[低周波電界への人体ばく露における高解像度の臓器ドシメトリー] tech./dosim.

High-resolution organ dosimetry for human exposure to low-frequency electric fields

掲載誌: IEEE Transactions on Power Delivery 1998; 13 (2): 366-373

<目的>低周波電界による人体内誘導電界誘導電流の評価を行うこと。 <方法>用いた数値計算手法は、2段階の計算手法であり、まずはじめに、解像度の粗い人体モデルに対し、準静的FDTD(有限差分時間領域法)により、人体表面に誘起される電荷分布を計算し、つぎにこれらの電荷分布を用いて、解像度の細かい人体モデルに対し、SPFD法(スカラーポテンシャル有限差分法)により、人体内部の詳細な誘導電界誘導電流分布を計算する手法である。人体モデルは、MRI画像などに基づく解剖学的詳細モデルであり、3.6mmと7.2mmの2通りの解像度のものを構築した。数値計算におけるパラメータとして、1)各臓器の導電率(従来の文献からの引用のものとGabrielらの実測によるもの)、2)人体の接地の状態(非接地、靴を介した接地、接地)を考え、計算結果の比較を行った。電界条件は、人体の直立方向1方向の一様電界とし、60Hz、10kV/mを与えた。計算結果は、誘導電界平均、最大)、誘導電流平均、最大)で表し、人体高さ方向の各層ごとおよび各臓器ごとの評価を行った。 <結果>臓器の導電率の違いによる、誘導電流分布への影響はほとんど見られなかった(図4)。

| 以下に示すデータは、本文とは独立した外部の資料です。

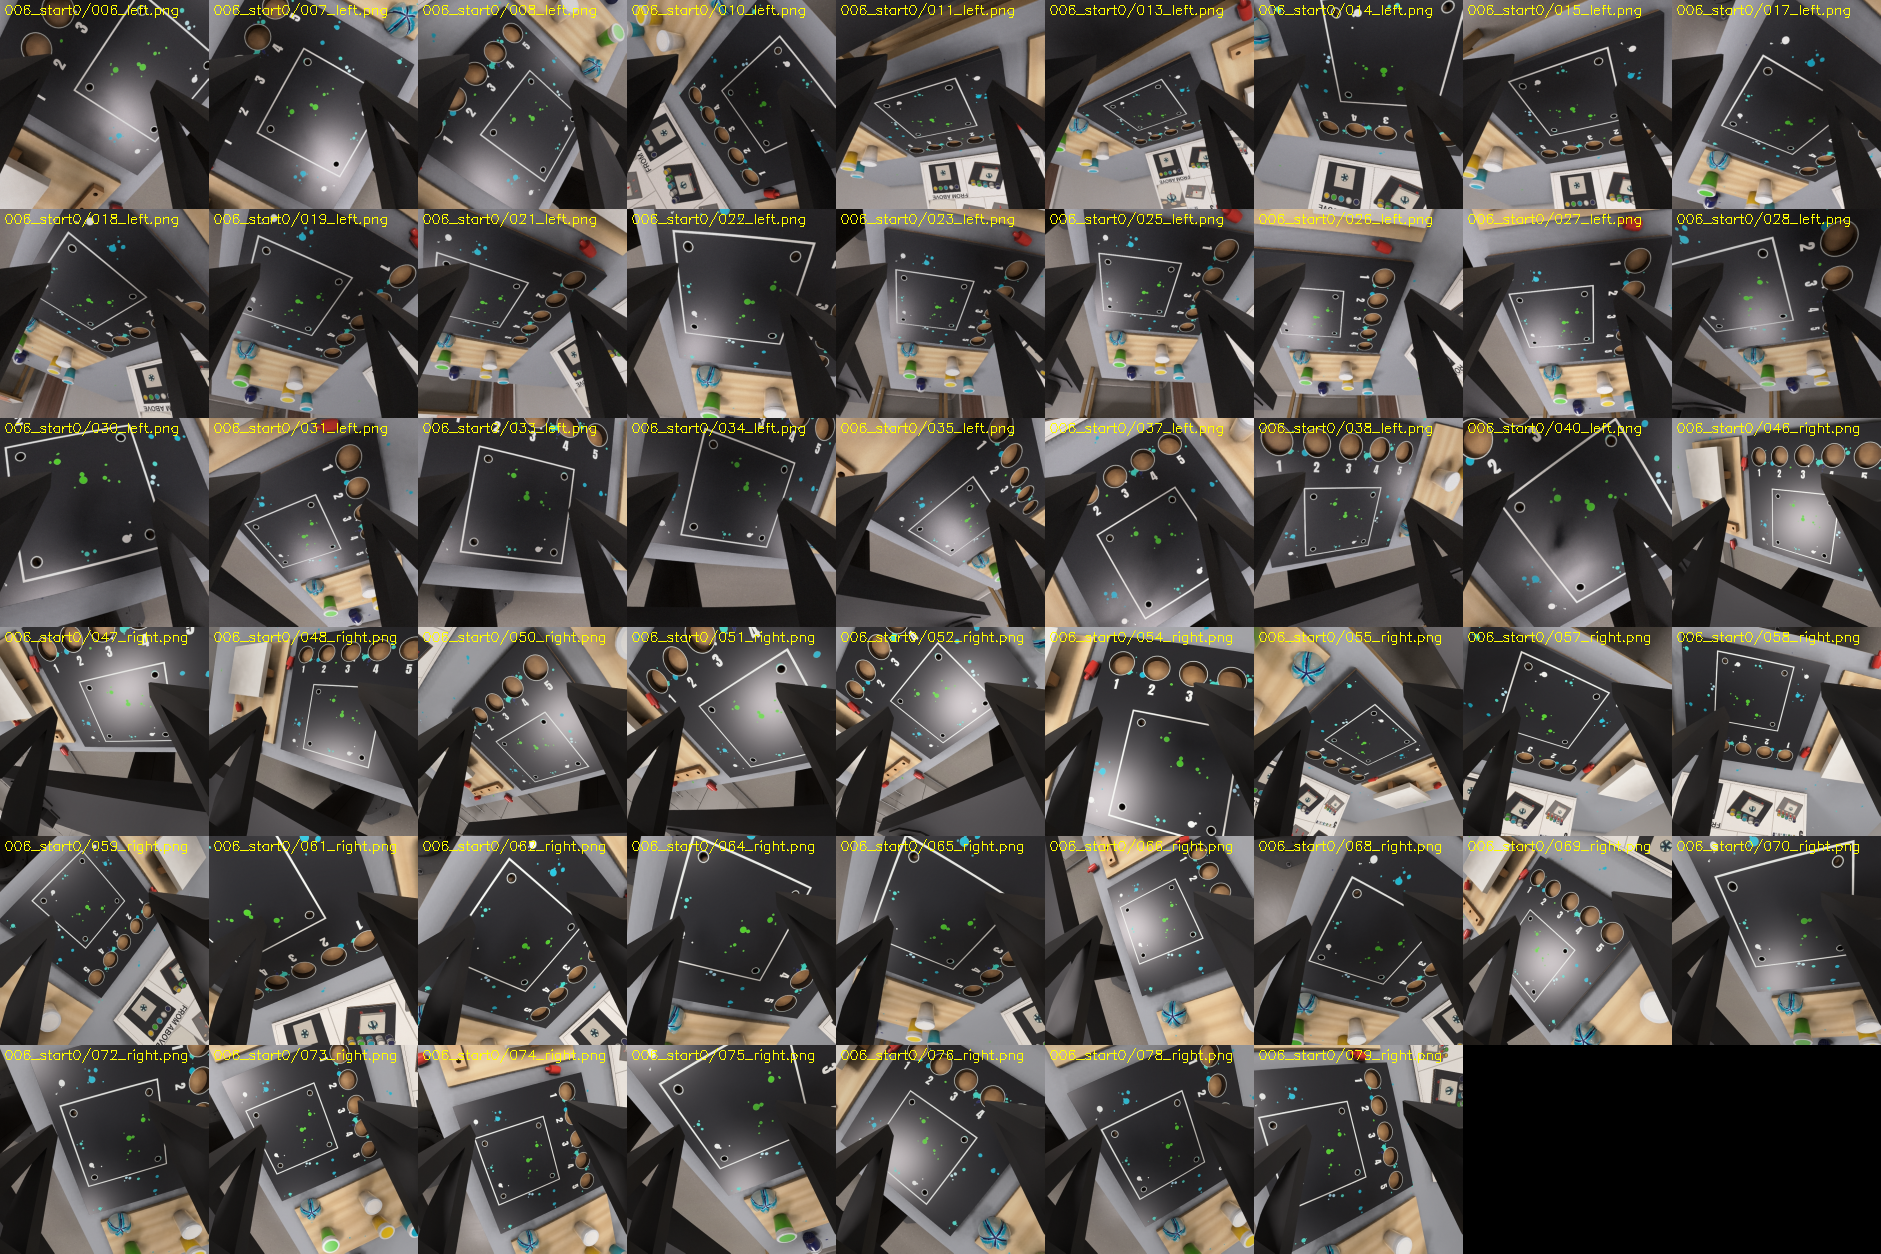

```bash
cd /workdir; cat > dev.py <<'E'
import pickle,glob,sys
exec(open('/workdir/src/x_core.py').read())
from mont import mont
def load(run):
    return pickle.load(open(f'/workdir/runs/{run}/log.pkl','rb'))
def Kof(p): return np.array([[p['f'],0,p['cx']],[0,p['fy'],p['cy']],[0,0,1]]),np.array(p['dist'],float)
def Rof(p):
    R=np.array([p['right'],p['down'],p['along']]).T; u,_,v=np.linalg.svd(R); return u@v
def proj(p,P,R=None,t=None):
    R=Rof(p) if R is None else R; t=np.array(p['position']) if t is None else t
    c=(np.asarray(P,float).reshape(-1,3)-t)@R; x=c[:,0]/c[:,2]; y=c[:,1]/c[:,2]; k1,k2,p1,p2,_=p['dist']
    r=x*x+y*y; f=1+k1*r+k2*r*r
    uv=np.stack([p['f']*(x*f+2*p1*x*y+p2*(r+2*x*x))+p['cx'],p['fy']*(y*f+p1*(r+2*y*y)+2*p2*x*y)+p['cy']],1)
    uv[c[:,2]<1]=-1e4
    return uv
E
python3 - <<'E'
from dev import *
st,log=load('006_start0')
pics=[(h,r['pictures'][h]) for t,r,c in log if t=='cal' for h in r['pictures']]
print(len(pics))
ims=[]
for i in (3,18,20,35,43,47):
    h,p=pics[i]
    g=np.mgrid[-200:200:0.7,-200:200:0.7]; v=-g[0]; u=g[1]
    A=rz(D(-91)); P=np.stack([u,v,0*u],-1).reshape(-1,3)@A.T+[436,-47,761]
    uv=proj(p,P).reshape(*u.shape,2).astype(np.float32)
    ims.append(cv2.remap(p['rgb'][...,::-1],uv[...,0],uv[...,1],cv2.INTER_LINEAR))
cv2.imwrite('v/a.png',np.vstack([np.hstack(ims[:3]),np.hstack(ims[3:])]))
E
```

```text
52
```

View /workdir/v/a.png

また、人体の接地の状態による違いについては、接地、靴を介した接地、非接地の順に各層における誘導電流密度が大きかった。各断面の全電流については、Kauneらによる実験結果との比較を行い、良い一致が得られた。各臓器ごとの検討では、血液における誘導電流密度が大きく、接地時最大149mA/㎡、平均9.3mA/㎡、非接地時最大32.7mA/㎡、平均3.8mA/㎡であった。